Le caractère suffisant
1)
Principes
[201]
La notion de divulgation se situe au cœur du régime des brevets qui se fonde sur un marché entre l’inventeur et le public : l’inventeur obtient, pour une période déterminée, un monopole sur une invention nouvelle et utile en contrepartie de la divulgation de l’invention de façon à en faire bénéficier la société (Teva Canada Ltée c Pfizer Canada Inc., 2012 CSC 60, aux paragraphes 31 et 32).
[202]
Les exigences sur la divulgation se retrouvent aux paragraphes 27(3) et (4) de la Loi sur les brevets :
27 (3) Le mémoire descriptif doit :
a) décrire d’une façon exacte et complète l’invention et son application ou exploitation, telles que les a conçues son inventeur;
b) exposer clairement les diverses phases d’un procédé, ou le mode de construction, de confection, de composition ou d’utilisation d’une machine, d’un objet manufacturé ou d’un composé de matières, dans des termes complets, clairs, concis et exacts qui permettent à toute personne versée dans l’art ou la science dont relève l’invention, ou dans l’art ou la science qui s’en rapproche le plus, de confectionner, construire, composer ou utiliser l’invention;
c) s’il s’agit d’une machine, en expliquer clairement le principe et la meilleure manière dont son inventeur en a conçu l’application;
d) s’il s’agit d’un procédé, expliquer la suite nécessaire, le cas échéant, des diverses phases du procédé, de façon à distinguer l’invention en cause d’autres inventions.

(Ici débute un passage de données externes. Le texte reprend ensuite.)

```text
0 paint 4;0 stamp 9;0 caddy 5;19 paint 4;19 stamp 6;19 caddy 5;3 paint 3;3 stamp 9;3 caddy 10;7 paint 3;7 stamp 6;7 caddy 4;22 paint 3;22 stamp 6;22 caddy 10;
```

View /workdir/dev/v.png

(4) Le mémoire descriptif se termine par une ou plusieurs revendications définissant distinctement et en des termes explicites l’objet de l’invention dont le demandeur revendique la propriété ou le privilège exclusif.
[203]
La Cour suprême du Canada dans l’arrêt Pioneer Hi-Bred Ltd. c Canada (Commissaire des brevets), [1989] 1 RCS 1623, aux pages 1637 et 1638, explique que la divulgation est insuffisante lorsqu’elle n’arrive pas à décrire comment une invention fonctionne, et que :
Quant à la description, elle doit permettre à une personne versée dans l’art ou le domaine de l’invention de la construire à partir des seules instructions contenues dans la divulgation [...] et d’utiliser l’invention, une fois la période de monopole terminée, avec le même succès que l’inventeur, au moment de sa demande.
[Renvois omis].
2)
Discussion
[204]
Le Dr Franke a exprimé l’avis que les précisions du brevet 540 ne définissaient adéquatement ni la nature de l’invention ni la description de la manière dont une personne versée dans l’art pouvait mettre en pratique une telle invention. Le nombre des électrodes et l’intervalle qui les sépare, ainsi que le volume de l’échantillon, ne sont pas suffisamment divulgués dans le brevet 540. De plus, le brevet 540 n’explique pas comment surmonter les problèmes d’évaporation.
[205]
Le Dr Kirby a exprimé l’avis que les précisions du brevet 540 décrivaient clairement la taille et la configuration des électrodes. De plus, non seulement le brevet 540 décrit-il plusieurs techniques pour surmonter l’évaporation, une personne versée dans l’art pourrait comprendre comment faire rapidement une mesure ou développer un profil pour tenir compte de l’évaporation.
[206]
Je suis d’accord avec le Dr Kirby. Le mémoire descriptif du brevet 540 décrit suffisamment la configuration de multiples électrodes, il explique que l’échantillon de fluide doit couvrir l’espace entre les électrodes pour assurer leur connectivité et il décrit quel signal électrique appliquer. Lors du contre-interrogatoire, le Dr Franke a admis que de prendre rapidement les mesures pour prévenir l’évaporation est une connaissance générale, et qu’il utilisait lui-même cette méthode lorsqu’il mesurait l’osmolarité lacrymale des lapins. La divulgation est suffisante pour appuyer les revendications en litige.
XII.
Dépens
[207]
Les dépens sont adjugés à la défenderesse. Les parties auront deux semaines à partir de la date du jugement pour s’entendre sur les dépens ou pour déposer séparément des observations écrites n’excédant pas dix pages.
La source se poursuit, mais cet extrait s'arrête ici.